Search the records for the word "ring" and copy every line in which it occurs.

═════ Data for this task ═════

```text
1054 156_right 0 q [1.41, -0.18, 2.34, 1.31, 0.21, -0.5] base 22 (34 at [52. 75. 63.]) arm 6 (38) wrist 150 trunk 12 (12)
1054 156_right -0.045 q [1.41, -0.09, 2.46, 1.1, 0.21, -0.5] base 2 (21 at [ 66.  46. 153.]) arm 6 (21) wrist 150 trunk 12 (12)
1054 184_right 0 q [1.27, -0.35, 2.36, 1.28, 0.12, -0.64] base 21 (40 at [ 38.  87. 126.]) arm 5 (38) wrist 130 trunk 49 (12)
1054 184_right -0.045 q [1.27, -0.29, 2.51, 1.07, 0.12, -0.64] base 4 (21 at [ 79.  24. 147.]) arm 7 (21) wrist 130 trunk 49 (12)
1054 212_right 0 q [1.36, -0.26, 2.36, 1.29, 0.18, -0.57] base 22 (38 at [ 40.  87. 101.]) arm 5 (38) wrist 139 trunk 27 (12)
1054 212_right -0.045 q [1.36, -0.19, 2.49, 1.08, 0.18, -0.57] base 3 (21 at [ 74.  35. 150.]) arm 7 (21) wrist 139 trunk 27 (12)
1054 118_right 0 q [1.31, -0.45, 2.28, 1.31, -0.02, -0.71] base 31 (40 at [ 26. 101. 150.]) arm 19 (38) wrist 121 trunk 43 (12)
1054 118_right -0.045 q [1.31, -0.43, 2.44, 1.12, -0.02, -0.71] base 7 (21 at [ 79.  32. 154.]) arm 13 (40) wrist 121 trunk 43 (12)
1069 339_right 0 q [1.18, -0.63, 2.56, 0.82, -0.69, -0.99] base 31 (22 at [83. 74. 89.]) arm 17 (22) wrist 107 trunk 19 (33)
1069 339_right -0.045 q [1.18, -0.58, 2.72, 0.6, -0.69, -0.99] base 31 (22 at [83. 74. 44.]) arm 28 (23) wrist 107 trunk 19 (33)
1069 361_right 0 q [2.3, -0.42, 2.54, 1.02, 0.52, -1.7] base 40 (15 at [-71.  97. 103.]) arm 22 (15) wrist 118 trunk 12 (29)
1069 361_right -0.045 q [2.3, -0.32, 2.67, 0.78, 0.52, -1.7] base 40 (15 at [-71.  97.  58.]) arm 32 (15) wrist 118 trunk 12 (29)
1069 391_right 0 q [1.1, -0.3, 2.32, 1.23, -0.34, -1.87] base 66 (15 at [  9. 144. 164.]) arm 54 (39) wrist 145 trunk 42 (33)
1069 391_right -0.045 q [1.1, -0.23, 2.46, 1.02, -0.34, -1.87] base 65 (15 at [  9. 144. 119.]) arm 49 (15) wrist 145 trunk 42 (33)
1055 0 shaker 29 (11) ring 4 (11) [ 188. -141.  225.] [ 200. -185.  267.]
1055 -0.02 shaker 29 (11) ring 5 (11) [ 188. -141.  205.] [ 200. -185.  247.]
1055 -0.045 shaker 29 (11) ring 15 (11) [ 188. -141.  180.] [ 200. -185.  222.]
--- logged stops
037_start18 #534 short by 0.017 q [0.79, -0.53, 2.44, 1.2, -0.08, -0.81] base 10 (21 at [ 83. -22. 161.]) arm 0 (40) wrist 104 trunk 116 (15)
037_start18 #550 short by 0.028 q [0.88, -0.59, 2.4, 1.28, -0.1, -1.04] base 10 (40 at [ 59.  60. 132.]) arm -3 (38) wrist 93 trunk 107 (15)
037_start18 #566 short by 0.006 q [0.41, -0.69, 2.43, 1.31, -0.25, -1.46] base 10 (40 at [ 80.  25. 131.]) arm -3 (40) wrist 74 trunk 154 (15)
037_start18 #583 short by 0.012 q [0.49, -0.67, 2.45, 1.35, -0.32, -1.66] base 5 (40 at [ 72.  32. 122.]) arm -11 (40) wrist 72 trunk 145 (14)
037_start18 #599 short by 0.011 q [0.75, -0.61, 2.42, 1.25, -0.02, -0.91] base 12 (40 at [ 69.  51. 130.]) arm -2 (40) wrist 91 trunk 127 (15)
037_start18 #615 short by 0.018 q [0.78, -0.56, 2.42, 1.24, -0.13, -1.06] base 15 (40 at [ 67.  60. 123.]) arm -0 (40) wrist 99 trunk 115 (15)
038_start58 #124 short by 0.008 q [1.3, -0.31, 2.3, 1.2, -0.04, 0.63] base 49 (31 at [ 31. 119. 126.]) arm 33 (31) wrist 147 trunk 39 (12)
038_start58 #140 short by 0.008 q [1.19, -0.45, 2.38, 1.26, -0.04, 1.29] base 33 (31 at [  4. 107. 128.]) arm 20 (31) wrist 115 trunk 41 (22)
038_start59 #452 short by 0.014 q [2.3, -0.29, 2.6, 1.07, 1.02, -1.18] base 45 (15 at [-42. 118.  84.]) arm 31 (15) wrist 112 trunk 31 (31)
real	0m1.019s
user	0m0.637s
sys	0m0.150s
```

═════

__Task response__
1055 0 shaker 29 (11) ring 4 (11) [ 188. -141.  225.] [ 200. -185.  267.]
1055 -0.02 shaker 29 (11) ring 5 (11) [ 188. -141.  205.] [ 200. -185.  247.]
1055 -0.045 shaker 29 (11) ring 15 (11) [ 188. -141.  180.] [ 200. -185.  222.]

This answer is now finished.